The Exiles gave their children two names. Once, they had been a father-name and a mother-name, both in Quenya, but these days, Exiles gave their children two names, one in Quenya that was not commonly used, and one in Sindarin, which was typically used as their public names. However, the Sindar only gave their children one name, usually decided upon by their father.
Eärendil was not here. There was no telling when he would return. He could not name his children. He did not even know they existed. It went against tradition, but Elwing could not wait for him, could not wait for him to return to give their children names. They would not just go nameless for the possibly months it could be before Eärendil returned.

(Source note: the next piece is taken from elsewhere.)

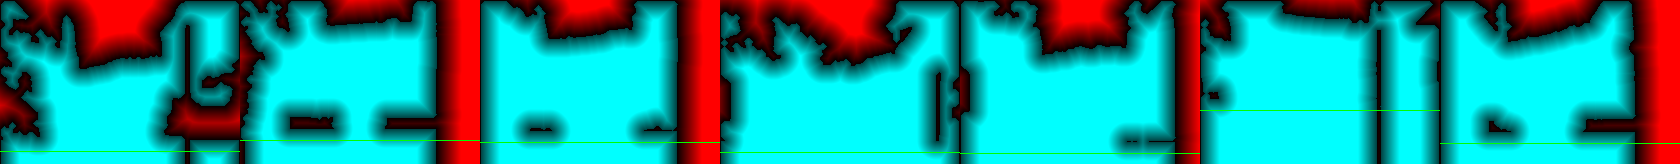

As her father had named his sons in honor of Elu Thingol, it might have been considered meet for Elwing to do the same. However, she balked at the very thought. She was her father's daughter. She did not have to follow his example in all things.
No, better to use the element 'El' of her own name. They were her sons. It was acceptable for the sons of the High Queen to share an element of her name.
Elwing first turned her gaze to her younger son. Rain splattered on the windows and she thought of the sea churning outside, the waves crashing upon the rocks, the foam splattered across the sand.
Elros.
Then, she turned her attention to her elder son.
Elwing's mind was flooded with the stories she had been told of Menegroth and Doriath in its glory. She saw in her mind's eye great vaulted ceilings. She saw high ceilings that seemed to hold the host of the heavens, iridescent stones embedded in the rock that glimmered and sparkled in torchlight like stars.
Elrond.
I only pray that you will forgive me for giving you the burden of countless dead. I only pray that you will forgive me for burdening you with a name that hearkens to our desolation.